Zira Anayasa’da kendisinin “Rahatsızlık” duyduğu vatandaşlık tanımı Anayasa’nın 66.Maddesinde “Türk Devletine vatandaşlık bağı ile bağlı olan herkes Türktür” sözleri ile ifade ediliyor.
Şimdi sizlerle 2 Mart 2011 tarihine gidiyoruz…
Dönemin Cumhurbaşkanı Abdullah Gül Danıştay’a yeni bir üye seçiyor: Zeki Yiğit…
İşte Abdullah Gül’ün Danıştay üyeliğine seçtiği Zeki Yiğit 2013 yılında Danıştay tarafından Yüksek Seçim Kurulu Üyeliği görevine de getiriliyor…

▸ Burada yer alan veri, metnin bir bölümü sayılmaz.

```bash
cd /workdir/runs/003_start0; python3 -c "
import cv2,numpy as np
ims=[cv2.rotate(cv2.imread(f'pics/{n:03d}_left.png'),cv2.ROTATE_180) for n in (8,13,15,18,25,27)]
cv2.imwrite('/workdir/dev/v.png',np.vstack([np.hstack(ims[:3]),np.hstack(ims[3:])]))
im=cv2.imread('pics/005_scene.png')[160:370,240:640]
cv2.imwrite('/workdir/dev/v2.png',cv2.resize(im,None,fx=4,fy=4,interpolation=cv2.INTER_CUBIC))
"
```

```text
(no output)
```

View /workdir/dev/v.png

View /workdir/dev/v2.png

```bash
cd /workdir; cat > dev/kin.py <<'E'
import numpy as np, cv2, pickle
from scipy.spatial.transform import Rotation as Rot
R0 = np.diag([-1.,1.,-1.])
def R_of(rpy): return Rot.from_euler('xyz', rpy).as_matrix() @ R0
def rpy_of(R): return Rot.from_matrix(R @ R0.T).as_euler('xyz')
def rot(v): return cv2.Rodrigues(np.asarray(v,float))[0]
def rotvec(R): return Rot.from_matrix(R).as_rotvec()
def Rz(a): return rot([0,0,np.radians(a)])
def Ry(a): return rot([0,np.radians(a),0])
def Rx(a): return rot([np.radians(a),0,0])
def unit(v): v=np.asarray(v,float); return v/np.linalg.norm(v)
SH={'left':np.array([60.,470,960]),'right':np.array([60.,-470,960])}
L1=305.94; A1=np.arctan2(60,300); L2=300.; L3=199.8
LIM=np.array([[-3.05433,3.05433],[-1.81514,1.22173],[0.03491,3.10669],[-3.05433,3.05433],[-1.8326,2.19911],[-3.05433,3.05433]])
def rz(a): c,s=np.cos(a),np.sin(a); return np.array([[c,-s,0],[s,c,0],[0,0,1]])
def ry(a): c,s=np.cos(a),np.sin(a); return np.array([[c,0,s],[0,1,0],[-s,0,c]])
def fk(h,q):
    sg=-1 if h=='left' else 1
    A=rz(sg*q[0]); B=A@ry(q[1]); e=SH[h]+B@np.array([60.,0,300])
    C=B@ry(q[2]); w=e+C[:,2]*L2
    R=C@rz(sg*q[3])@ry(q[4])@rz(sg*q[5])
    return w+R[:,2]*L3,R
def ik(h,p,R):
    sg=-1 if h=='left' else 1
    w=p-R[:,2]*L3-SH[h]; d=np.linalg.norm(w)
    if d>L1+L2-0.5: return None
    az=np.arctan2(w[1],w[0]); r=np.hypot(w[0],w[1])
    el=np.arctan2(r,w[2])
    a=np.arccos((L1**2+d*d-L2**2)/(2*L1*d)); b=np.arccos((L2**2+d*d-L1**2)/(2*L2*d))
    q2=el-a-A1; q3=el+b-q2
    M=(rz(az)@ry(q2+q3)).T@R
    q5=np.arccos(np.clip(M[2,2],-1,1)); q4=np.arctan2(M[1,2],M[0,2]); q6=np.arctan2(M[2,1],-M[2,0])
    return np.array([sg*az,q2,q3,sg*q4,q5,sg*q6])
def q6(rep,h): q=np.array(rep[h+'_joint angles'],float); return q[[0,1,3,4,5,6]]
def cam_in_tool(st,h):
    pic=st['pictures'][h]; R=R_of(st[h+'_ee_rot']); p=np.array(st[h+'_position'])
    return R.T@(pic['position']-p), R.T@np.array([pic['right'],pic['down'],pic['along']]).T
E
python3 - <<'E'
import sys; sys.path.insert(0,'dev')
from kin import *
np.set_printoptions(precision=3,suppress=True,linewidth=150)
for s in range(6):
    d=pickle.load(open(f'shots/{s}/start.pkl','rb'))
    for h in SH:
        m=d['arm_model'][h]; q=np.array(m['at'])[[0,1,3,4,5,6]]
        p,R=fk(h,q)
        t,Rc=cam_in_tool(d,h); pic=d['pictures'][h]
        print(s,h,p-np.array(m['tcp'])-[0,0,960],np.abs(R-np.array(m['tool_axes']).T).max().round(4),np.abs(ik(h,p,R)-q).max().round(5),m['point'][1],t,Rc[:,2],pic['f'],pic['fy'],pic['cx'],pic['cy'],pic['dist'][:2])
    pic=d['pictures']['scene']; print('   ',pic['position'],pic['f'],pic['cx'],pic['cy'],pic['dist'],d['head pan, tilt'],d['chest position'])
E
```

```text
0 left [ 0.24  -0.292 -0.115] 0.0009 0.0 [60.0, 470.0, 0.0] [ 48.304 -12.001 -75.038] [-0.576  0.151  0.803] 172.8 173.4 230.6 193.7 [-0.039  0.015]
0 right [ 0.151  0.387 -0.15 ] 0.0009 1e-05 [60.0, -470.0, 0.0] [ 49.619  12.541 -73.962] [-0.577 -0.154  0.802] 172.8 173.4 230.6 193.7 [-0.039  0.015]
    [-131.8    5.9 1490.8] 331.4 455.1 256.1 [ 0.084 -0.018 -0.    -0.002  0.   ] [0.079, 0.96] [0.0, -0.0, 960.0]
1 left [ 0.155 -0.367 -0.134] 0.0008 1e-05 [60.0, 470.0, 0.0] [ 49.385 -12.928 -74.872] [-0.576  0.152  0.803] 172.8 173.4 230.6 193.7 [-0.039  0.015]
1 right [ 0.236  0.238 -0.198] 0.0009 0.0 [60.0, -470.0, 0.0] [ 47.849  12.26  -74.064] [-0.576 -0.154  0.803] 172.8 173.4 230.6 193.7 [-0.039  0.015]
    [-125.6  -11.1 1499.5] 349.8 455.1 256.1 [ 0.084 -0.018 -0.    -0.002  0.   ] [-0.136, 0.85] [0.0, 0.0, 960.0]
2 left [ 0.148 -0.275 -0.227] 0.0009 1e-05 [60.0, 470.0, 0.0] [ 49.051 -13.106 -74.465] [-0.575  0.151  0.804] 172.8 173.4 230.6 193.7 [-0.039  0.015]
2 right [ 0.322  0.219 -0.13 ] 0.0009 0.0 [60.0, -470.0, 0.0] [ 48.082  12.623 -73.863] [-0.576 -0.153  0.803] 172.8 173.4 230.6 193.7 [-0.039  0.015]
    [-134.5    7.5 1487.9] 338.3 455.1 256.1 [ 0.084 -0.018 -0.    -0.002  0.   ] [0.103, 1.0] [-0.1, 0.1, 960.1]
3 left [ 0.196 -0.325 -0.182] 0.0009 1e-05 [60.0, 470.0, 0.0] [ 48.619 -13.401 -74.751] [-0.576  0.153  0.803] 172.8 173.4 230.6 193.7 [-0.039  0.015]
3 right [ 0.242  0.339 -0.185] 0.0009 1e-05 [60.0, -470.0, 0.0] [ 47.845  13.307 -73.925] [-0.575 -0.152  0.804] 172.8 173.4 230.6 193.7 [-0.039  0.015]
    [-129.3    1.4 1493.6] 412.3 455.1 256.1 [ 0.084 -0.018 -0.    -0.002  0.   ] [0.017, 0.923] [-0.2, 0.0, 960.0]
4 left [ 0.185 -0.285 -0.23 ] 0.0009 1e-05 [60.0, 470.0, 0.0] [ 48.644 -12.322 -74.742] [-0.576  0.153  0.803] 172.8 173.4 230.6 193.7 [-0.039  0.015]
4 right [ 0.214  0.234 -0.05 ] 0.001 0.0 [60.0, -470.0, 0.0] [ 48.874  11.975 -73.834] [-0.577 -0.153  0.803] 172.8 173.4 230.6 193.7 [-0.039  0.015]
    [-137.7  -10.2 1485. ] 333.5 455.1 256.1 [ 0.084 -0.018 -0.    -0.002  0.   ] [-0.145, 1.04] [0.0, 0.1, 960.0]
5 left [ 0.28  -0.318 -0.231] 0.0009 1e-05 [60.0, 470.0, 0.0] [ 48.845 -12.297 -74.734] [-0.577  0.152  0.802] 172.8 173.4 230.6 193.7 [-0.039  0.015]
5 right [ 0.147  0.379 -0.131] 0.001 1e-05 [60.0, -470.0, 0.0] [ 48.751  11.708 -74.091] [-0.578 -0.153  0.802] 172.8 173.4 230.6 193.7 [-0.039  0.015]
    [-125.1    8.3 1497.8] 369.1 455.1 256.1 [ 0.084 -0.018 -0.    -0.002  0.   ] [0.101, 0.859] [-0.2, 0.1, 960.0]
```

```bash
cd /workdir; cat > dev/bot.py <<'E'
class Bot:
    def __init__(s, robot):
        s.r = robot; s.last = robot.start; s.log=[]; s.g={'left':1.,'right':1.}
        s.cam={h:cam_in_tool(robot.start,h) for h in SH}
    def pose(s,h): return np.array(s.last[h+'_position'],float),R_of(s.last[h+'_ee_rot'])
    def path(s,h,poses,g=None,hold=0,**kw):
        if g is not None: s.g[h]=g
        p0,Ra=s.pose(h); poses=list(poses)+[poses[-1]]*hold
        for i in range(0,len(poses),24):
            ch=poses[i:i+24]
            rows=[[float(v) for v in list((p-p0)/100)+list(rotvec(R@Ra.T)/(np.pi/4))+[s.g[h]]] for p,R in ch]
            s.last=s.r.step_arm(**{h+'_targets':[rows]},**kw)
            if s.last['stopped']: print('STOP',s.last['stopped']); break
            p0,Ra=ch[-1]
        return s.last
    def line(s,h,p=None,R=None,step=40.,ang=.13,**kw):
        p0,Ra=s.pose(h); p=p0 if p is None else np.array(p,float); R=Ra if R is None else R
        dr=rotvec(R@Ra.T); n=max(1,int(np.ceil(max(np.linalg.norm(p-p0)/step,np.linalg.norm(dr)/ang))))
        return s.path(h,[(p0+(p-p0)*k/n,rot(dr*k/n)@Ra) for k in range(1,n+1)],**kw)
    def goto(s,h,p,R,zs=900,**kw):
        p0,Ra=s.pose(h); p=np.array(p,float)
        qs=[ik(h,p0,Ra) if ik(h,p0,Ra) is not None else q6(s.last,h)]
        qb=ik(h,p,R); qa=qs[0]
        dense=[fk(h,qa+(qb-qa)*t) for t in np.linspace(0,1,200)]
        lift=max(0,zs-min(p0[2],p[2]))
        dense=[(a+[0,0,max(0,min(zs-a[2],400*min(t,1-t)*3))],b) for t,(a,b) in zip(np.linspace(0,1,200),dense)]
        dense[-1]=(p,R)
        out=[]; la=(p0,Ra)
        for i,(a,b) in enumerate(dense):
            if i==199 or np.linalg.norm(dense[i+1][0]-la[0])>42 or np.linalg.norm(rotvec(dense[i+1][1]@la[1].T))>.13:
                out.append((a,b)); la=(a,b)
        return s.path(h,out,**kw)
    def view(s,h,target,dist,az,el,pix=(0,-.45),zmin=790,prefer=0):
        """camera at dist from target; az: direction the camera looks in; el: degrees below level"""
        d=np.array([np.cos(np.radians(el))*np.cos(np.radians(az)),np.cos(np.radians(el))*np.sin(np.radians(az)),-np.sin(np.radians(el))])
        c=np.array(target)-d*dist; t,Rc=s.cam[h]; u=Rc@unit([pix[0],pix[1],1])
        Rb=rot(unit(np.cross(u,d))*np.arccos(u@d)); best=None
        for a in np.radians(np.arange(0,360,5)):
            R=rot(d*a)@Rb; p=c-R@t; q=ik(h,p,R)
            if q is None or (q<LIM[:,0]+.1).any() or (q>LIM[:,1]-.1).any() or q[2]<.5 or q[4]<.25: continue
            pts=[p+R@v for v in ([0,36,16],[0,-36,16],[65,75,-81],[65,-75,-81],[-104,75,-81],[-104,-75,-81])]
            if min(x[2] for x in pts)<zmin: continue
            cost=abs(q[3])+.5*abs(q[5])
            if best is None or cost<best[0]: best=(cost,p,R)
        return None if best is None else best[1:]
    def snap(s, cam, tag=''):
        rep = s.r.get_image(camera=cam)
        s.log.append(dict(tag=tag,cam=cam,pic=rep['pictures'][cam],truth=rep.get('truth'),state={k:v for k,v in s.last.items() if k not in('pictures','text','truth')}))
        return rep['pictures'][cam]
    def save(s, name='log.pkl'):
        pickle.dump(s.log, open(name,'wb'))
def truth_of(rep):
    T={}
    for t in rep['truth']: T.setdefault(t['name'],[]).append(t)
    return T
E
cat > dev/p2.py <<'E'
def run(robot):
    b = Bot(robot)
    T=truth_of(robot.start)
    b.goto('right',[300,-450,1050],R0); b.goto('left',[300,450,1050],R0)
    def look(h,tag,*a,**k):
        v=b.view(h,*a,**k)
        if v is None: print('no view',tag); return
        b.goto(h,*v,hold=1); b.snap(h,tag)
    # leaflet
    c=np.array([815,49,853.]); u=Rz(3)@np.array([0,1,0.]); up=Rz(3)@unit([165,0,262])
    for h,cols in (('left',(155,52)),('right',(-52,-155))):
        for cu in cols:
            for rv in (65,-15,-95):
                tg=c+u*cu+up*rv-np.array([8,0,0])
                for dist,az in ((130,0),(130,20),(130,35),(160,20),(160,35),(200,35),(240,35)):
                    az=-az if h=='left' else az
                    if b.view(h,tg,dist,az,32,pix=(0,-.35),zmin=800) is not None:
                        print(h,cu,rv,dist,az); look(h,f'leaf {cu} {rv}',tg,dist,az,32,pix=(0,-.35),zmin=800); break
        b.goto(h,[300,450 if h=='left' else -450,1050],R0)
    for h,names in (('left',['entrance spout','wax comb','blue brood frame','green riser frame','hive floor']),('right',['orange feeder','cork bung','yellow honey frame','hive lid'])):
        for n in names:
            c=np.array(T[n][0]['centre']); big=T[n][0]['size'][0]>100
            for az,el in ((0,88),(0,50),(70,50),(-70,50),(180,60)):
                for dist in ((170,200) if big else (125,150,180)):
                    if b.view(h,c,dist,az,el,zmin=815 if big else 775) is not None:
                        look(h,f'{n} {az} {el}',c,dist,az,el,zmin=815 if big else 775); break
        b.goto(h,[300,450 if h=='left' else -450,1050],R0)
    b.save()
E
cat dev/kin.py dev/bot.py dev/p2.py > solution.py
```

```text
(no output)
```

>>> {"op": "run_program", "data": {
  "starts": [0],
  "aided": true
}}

Olaylı son İstanbul Büyükşehir Belediye Başkanlığı seçiminin iptali için YSK karar alırken “Seçim iptal edilsin” diyen 4 oydan birisi aynı Zeki Yiğit’e ait…
Ve 7 Mayıs 2020’de Danıştay’ın yeni Başkanı olarak seçilen isim de “Ne Mutlu Türküm diyene” ifadesinden de “Türklük” tanımından da rahatsızlık duyan Abdullah Gül’ün getirip Danıştay Üyesi yaptığı Zeki Yiğit, Danıştay Başkanlığı görevine seçiliyor…
Ve işte bu şekilde, bu zihniyet ile “Dizayn edilmiş” Danıştay dün aldığı karar ile devlet madalyalarından Atatürk kabartmalarını ve Andımız’ı kaldırdı…
İşte o Danıştay’ın başındaki Zerki Yiğit’in önünü açan Abdullah Gül ve zihniyetini bu ülkede bu ülkenin kurucu partisi CHP’nin başında bulunan Kemal Kılıçdaroğlu 2018 yılında “ÇATI ADAY” yapmak istedi son dakikada olmadı…
Abdullah Gül ile “Rutin olarak” görüşmeler yaptığını ve kendisinin “Çok değerli fikirlerinden yararlandığını” kendisi beyan eden Kılıçdaroğlu 2023 seçimlerinde de Gül’ü aday yapabilmek için sonuna kadar uğraşacak.
Biz ise diyoruz ki “Andımız’ın kaldırılması bir süreç ve bu sürecin taşları 1990’ların başından itibaren döşenmeye başladı ve ilmek ilmek dokunarak,30 sene emek verilerek bugün başarıldı. Bu bir toplumun milli değerlerini yok etme operasyonunun, toplumsal bilinci felce uğratma operasyonunun en önemli adımlarından birisidir”
Birileri de bu “Operasyonun” en önemli uygulayıcılarından birisini muhalefetin “ÇATI ADAYI” yapmak istiyor.
O zaman insan ister istemez soruyor “Pardon da siz kime hizmet ediyorsunuz?”